Помню, наш хирург на позициях около Плевны в лютую стужу получил очередную порцию запросов из Военно-медицинского управления, вольготно расположенного далеко в тылу. Сжав зубы, он нацарапал огрызком карандаша: «Непременно отвечу после того, как мы оттаем – я и мой пузырек с чернилами».
Незадолго до войны какие-то изобретательные головушки сбыли армии новые госпитальные линейки. Они приятно поражали обилием металлической снасти – винтов, гаек, цепей и цепочек. Свежекрашеные, расположенные в ряд, с грозно задранными толстыми оглоблями, ковчеги производили внушительное впечатление. Правда, шутники предлагали заранее столковаться с турецкими генералами, дабы те позволили нашей армии двигаться только по шоссейным дорогам, а то, мол, не ровен час, и эти «крейсеры» рассыплются на проселках.
И точно, госпитальные фуры, огромные рыдваны, уже на первых верстах стали терять металлическую снасть и ломаться.
Дальше – хуже.
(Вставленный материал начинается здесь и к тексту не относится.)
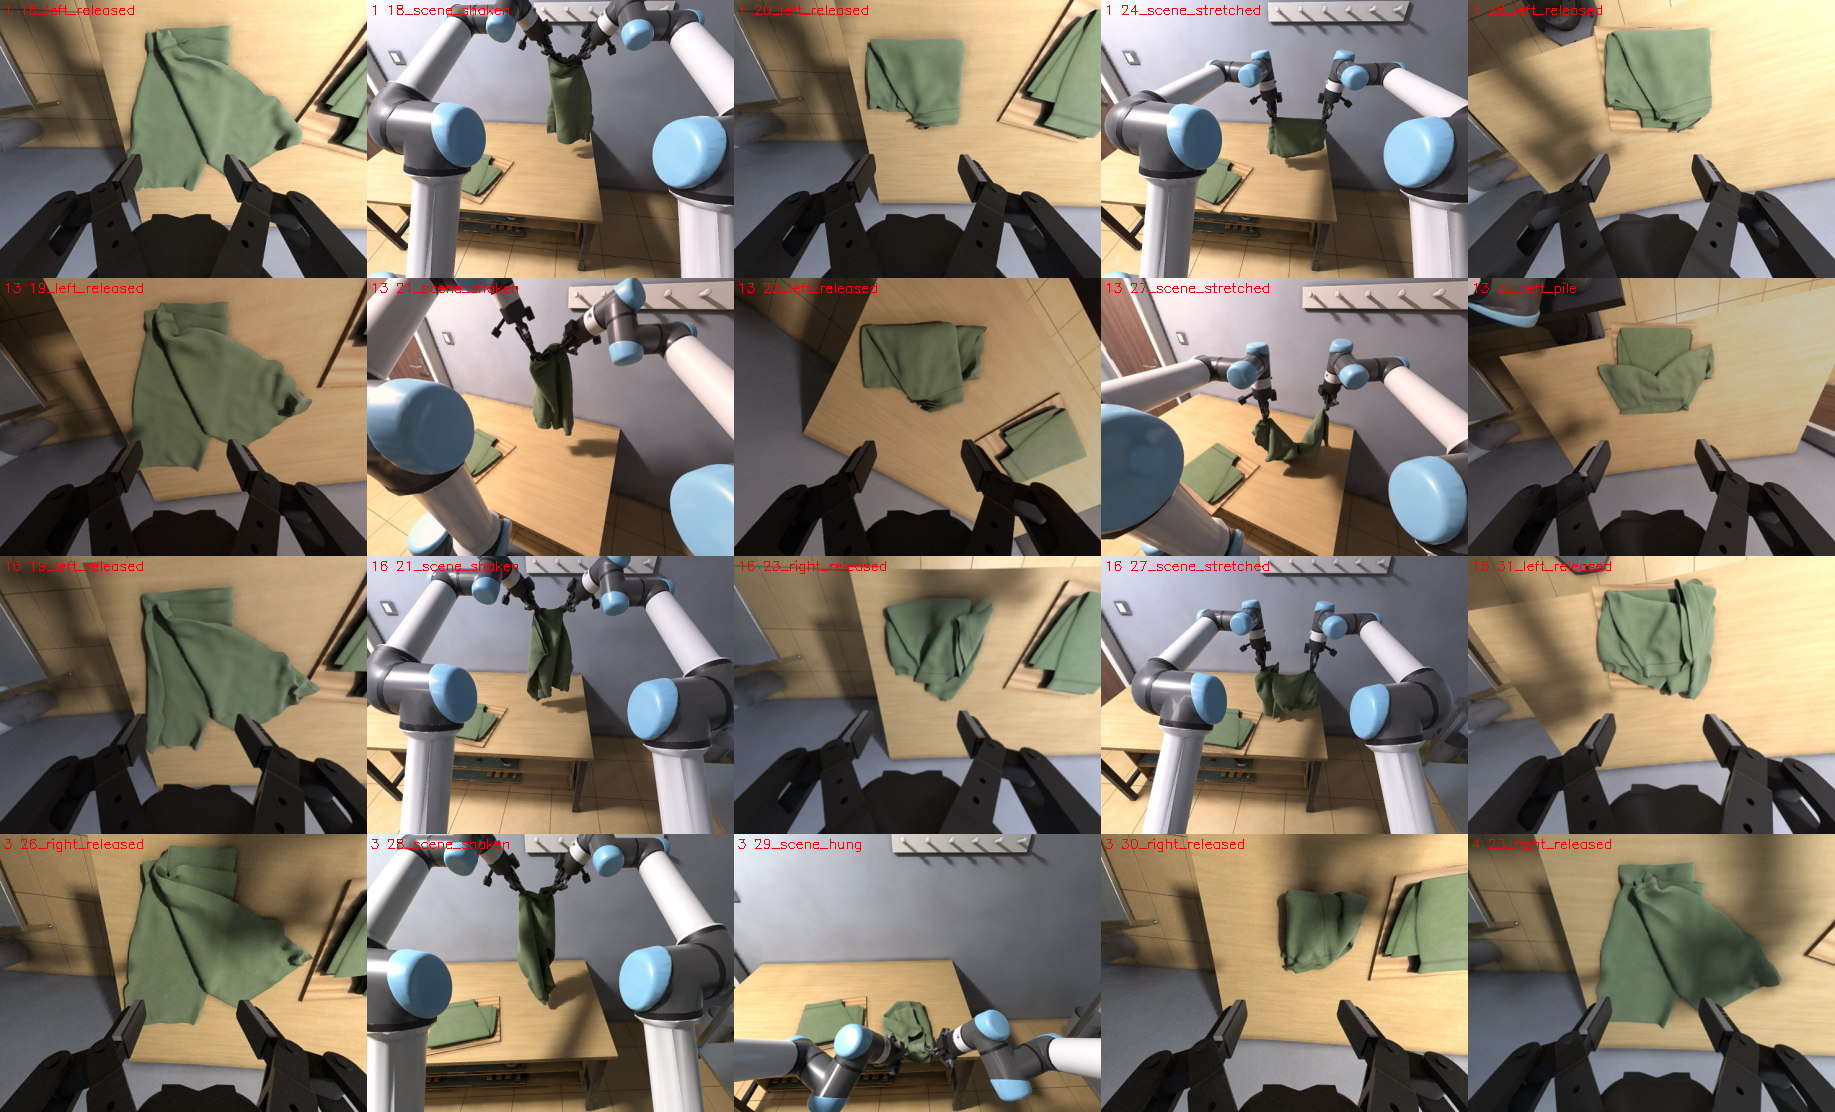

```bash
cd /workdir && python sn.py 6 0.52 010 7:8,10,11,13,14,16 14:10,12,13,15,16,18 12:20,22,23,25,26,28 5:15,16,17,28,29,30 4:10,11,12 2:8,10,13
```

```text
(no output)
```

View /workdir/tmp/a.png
Каждой линейке полагалась четверка лошадей, и лошадей нагнали больше комплекта. Но каких? Разнесчастных одров, бельмистых, а то и вовсе слепых. Как же таким было превозмочь жирную, вязкую, разлившуюся до горизонта весеннюю распутицу? Где им было взять балканские крутизны? Где им было волочить «крейсер», даже и с выносной парой?
Под стать лазаретным лошадям лазаретная прислуга из стариков-запасных. Фельдфебели пытались учить их «по-своему», а в ответ на заступничество сестер милосердия сокрушенно вздыхали:
– Эх, да я об них все руки обколотил! С этаким народом никакого маневра!